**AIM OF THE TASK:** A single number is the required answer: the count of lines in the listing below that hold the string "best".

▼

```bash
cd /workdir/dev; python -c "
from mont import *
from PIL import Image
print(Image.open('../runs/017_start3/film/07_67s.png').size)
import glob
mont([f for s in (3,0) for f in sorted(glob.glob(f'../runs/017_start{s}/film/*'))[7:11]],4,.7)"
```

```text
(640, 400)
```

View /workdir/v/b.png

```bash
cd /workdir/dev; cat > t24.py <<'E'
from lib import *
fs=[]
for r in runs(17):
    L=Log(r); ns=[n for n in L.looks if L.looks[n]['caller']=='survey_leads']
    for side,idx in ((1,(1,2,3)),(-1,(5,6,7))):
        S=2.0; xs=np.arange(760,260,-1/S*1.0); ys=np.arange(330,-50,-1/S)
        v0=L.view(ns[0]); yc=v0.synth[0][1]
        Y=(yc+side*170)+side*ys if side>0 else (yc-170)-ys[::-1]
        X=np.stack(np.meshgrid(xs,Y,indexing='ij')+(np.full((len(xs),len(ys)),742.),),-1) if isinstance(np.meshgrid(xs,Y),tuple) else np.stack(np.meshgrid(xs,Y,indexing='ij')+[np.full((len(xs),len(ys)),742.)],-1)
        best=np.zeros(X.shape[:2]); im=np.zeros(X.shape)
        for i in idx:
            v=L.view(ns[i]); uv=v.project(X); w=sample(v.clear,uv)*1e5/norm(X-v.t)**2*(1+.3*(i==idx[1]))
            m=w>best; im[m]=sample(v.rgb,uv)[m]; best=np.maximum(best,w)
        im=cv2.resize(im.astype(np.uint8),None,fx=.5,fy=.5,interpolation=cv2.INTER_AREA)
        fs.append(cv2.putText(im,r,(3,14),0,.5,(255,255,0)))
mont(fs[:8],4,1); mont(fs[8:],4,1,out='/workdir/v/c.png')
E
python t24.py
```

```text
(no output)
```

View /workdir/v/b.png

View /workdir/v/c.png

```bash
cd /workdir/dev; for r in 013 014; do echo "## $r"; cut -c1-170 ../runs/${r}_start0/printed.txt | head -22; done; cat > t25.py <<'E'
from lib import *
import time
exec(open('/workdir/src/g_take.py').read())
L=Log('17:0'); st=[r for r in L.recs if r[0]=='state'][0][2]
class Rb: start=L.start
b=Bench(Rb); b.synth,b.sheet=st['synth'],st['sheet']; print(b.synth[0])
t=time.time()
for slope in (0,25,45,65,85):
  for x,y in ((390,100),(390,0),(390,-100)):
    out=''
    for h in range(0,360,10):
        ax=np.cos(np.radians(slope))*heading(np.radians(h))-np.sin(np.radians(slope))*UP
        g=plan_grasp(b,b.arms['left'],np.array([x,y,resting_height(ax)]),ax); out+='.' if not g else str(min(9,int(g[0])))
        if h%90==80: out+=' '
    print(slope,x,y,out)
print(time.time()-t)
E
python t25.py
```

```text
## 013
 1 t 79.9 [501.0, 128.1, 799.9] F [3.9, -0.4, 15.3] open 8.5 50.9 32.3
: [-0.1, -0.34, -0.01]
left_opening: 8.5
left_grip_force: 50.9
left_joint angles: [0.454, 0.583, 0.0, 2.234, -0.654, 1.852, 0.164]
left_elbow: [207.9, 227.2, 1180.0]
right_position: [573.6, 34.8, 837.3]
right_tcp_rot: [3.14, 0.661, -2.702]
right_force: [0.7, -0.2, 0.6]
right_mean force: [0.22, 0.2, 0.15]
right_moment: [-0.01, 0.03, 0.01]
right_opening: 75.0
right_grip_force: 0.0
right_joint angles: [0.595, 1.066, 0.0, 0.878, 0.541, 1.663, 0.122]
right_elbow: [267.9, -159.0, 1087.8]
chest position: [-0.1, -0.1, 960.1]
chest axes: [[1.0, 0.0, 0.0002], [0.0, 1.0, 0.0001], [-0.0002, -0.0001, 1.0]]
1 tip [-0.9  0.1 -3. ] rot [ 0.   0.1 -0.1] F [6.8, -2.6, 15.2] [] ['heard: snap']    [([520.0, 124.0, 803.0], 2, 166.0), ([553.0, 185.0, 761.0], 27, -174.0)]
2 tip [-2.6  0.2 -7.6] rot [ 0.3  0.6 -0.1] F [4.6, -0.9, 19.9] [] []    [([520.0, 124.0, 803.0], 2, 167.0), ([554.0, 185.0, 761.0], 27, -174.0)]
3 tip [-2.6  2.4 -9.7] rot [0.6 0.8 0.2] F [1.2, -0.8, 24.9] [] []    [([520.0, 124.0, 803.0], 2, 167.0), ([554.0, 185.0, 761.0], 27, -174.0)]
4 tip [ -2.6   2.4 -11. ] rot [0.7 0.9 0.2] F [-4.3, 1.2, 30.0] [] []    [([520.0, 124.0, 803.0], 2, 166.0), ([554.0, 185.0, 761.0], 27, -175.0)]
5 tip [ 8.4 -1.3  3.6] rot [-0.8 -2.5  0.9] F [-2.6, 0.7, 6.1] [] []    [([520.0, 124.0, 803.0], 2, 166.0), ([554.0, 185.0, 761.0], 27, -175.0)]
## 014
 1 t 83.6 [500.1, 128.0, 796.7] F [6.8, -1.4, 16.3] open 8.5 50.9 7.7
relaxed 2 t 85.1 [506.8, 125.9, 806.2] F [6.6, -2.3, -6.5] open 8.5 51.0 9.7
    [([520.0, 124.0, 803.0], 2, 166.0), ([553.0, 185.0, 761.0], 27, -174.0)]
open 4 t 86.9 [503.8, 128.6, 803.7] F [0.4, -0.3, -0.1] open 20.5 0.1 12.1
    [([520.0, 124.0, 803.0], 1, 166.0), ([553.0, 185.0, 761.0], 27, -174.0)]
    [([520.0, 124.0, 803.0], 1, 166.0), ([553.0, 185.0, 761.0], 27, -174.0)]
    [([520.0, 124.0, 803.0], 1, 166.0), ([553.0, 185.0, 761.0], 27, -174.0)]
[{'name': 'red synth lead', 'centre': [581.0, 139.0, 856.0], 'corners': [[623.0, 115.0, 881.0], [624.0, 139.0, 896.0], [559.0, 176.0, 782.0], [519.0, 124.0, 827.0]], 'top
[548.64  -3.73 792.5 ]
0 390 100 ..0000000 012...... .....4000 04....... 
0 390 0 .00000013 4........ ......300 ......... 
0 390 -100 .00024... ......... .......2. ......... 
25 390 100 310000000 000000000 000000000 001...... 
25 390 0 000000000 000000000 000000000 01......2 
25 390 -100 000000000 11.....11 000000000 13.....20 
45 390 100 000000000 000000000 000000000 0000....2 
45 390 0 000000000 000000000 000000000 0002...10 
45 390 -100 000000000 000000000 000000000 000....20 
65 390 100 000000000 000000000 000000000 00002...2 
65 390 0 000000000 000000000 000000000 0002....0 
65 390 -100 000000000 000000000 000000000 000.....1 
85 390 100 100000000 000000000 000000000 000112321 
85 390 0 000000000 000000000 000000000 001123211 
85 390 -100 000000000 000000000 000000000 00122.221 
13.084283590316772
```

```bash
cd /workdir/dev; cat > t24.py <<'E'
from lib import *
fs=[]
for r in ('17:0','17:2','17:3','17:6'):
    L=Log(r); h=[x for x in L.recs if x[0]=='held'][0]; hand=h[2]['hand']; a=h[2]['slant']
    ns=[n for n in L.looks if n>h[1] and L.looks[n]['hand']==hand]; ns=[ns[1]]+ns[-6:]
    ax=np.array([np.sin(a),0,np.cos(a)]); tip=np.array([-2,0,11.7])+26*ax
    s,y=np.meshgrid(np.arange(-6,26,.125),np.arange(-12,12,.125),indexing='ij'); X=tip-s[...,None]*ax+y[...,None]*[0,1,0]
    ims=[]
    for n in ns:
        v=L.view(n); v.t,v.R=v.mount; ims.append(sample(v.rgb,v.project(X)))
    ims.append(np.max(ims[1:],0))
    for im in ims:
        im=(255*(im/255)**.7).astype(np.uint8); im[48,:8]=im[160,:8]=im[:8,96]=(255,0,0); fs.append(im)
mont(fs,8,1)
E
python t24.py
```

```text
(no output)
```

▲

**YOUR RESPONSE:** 2